Chatting recently about the new Bradley Collection feature exhibition at Milwaukee Art Museum, it struck me that some of the nearly 400 works that the late Peg Bradley donated to the museum are what my mind immediately pictures when I think of the art museum.
While the Frederick Layton collection is undoubtedly the foundation upon which the museum rests, the Bradley Collection accounts for a good number of its load-bearing walls, with other collections adding a roof, doors and windows (to continue this perhaps shaky metaphor).
Just as surely, the presence of the Bradley Collection, with its German Expressionists, French Post-Impressionists and works by American artists like O’Keeffe and Warhol helped give the museum the kind of support and respectability it required to hire Santiago Calatrava to design the Quadracci Pavilion.

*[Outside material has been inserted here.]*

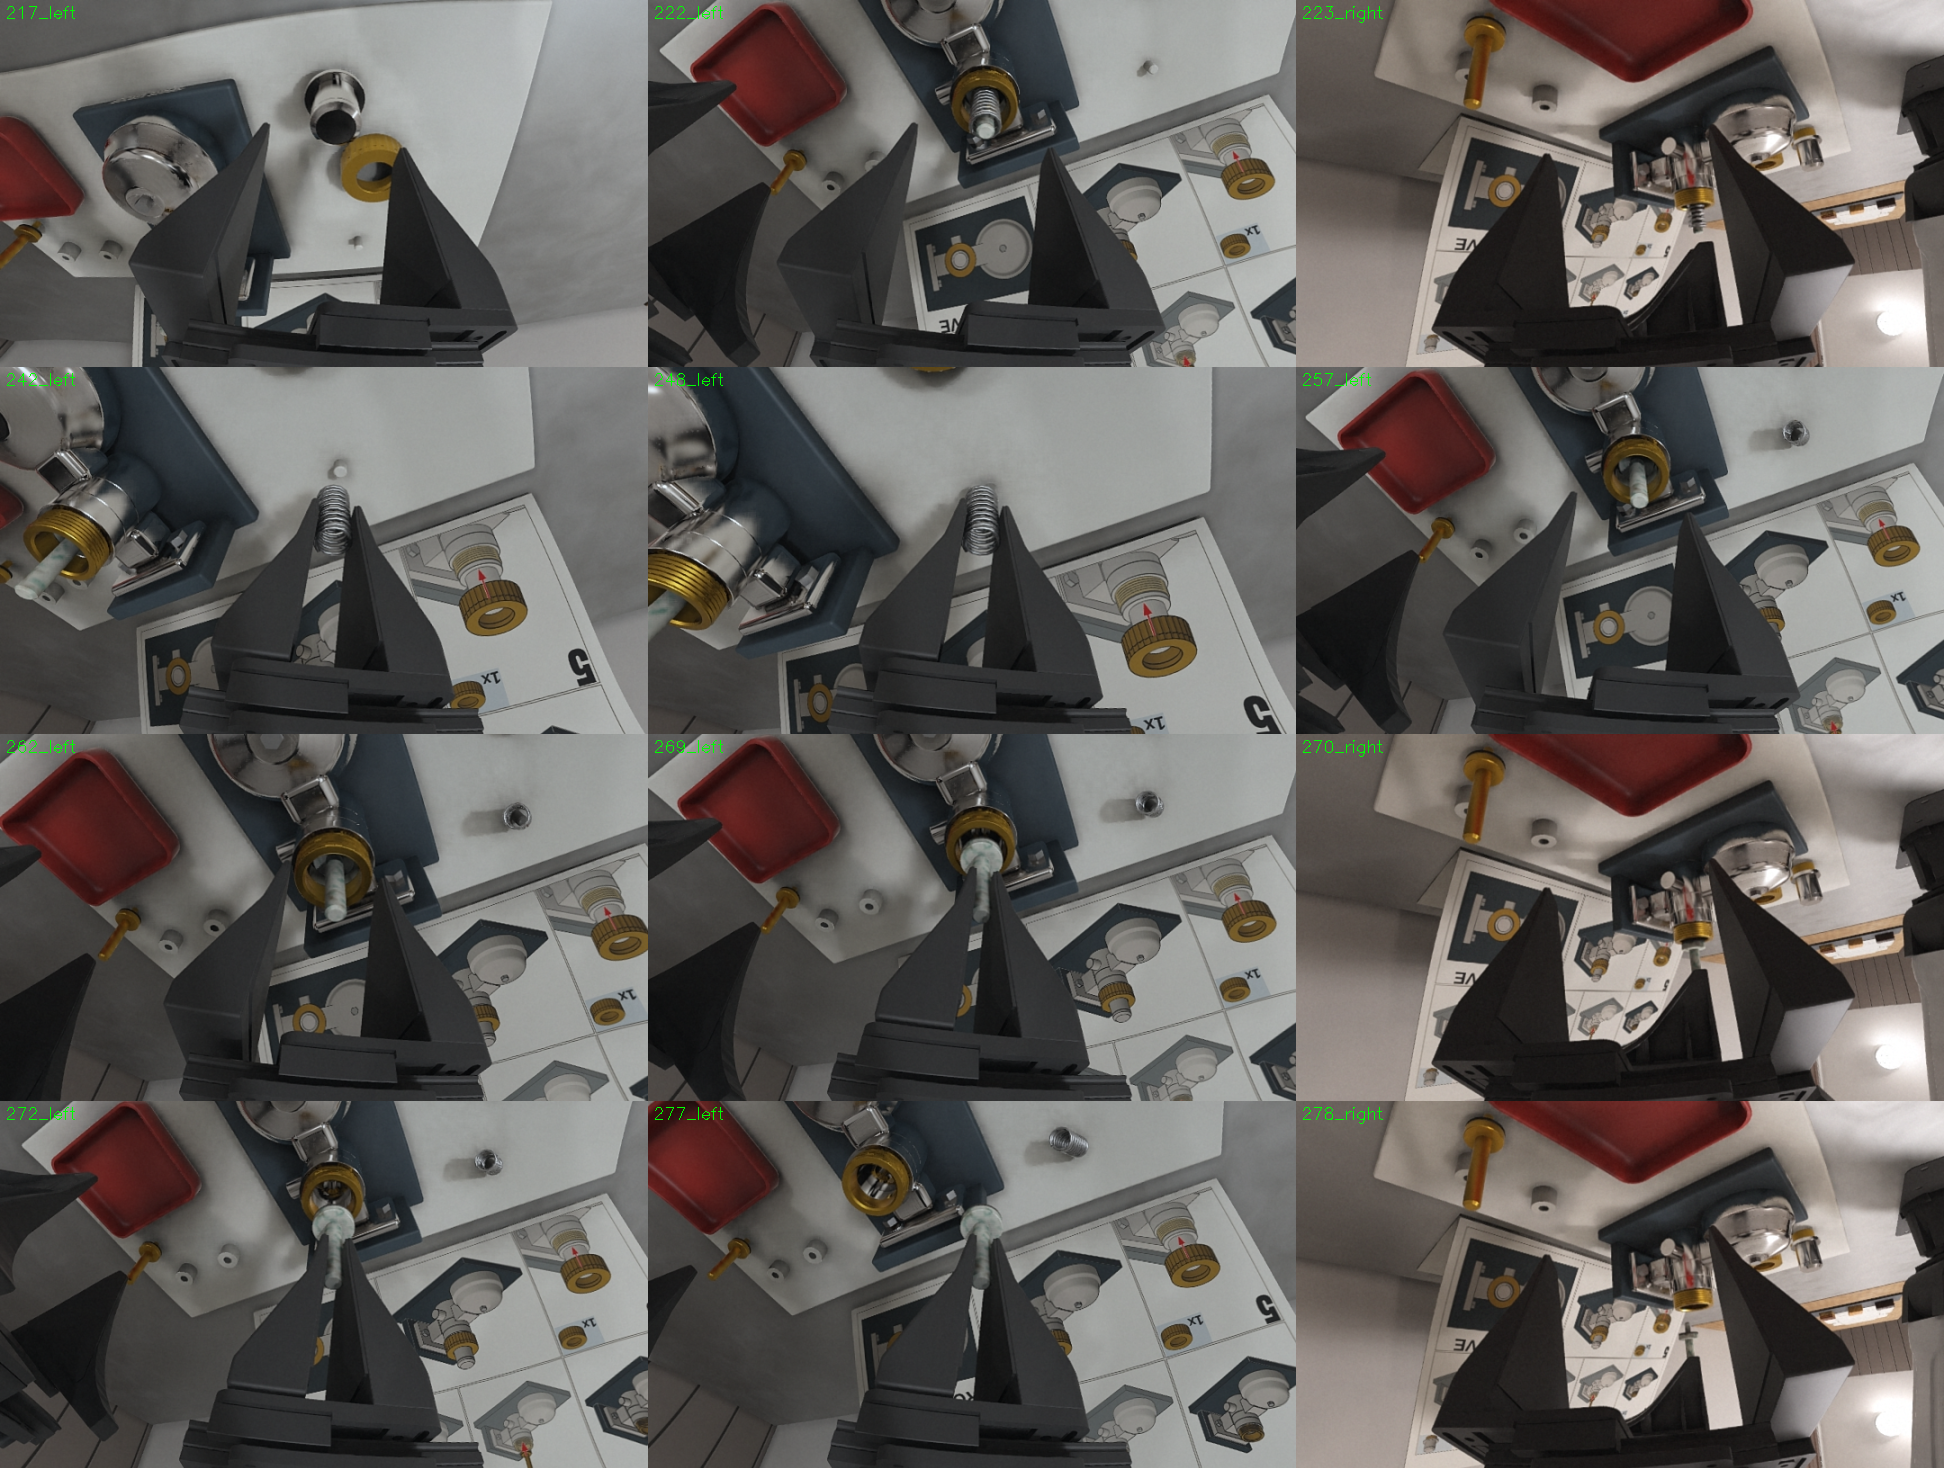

“Peg Bradley’s philanthropy and transformational gift of art were demonstrations of faith in the museum and its future impact on the people of Milwaukee,” said Marcelle Polednik, PhD, MAM’s outgoing Donna and Donald Baumgartner Director.
“She set an example of how one person’s generosity can shape both an institution and a community.”
So, it makes perfect sense that MAM is spotlighting the 50th anniversary of the donation of this collection – which New York’s Museum of Modern Art had hoped to get – in a new show, called “The Bradley Collection of Modern Art: A Bold Vision for Milwaukee,” which is on view now in the Baker/Rowland Galleries.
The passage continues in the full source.